Identifying the correct order parameter structure of the iron based superconductors will provide insight into the pairing mechanism in these materials. Due to the multi-orbital band structure of these materials and the proximity of the superconducting phase to an anti-ferromagnetic phase, most theories favor magnetic fluctuations as the pairing mechanism and an order parameter with the so-called $\mathrm{s_{\pm}}$ symmetry. However, it is experimentally challenging to distinguish the $\mathrm{s_{\pm}}$ symmetry from conventional s-wave symmetry; thus, the $\mathrm{s_{\pm}}$ structure remains unconfirmed.
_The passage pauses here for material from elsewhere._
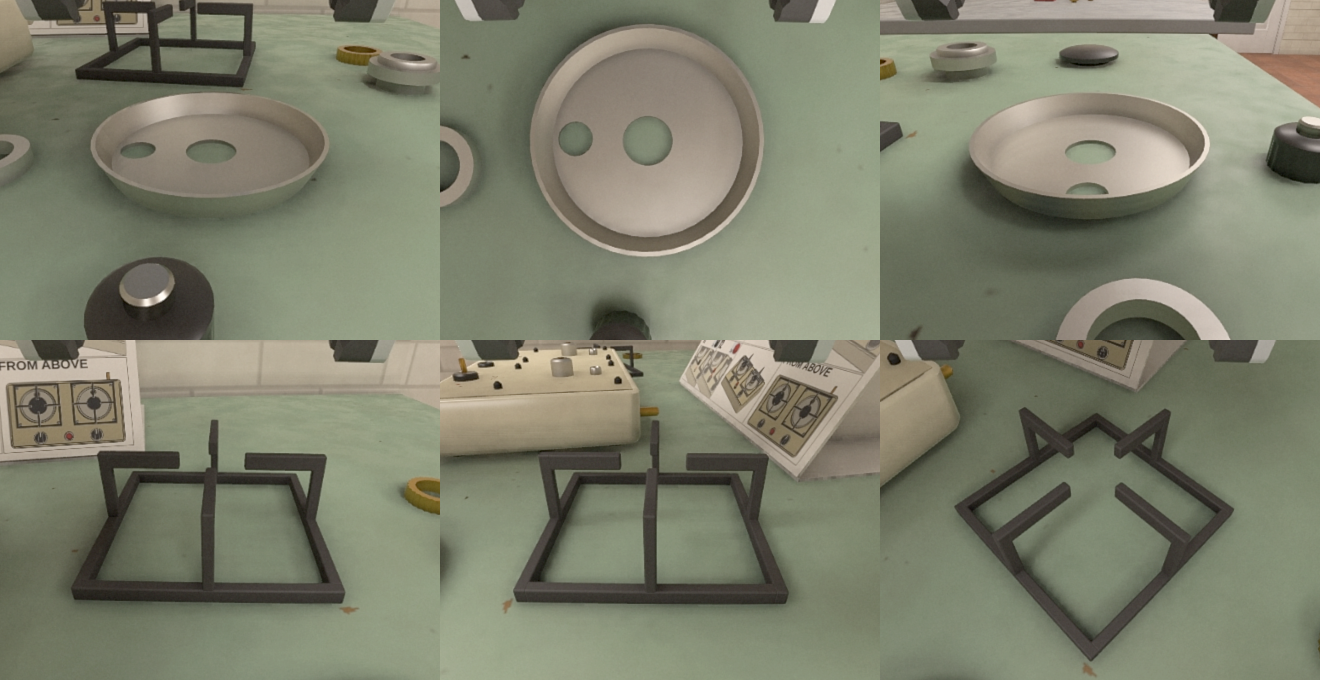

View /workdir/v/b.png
In 2010, Chen \textit{et al} showed evidence of integer and half integer flux quantum transitions in an $\mathrm{Nb}$-$\mathrm{NdFeAsO_{0.88}F_{0.12}}$ loop excited by electromagnetic pulses [1]. We present a theoretical study of the effects of magnetic flux in a superconducting s/$\mathrm{s_{\pm}}$ loop inspired by these results. Our findings are in agreement with preliminary results of a phenomenological Ginzburg Landau model [2], and help clarify the relation between the transitions observed in the experiment and the $\mathrm{s_{\pm}}$ symmetry.\\[4pt] [1] C.-T. Chen \textit{et al}, Nature Physics 6, 260 (2010).\\[0pt] [2] Berg, Lindner, Pereg-Barnea, Phys. Rev. Lett. 106, 1470.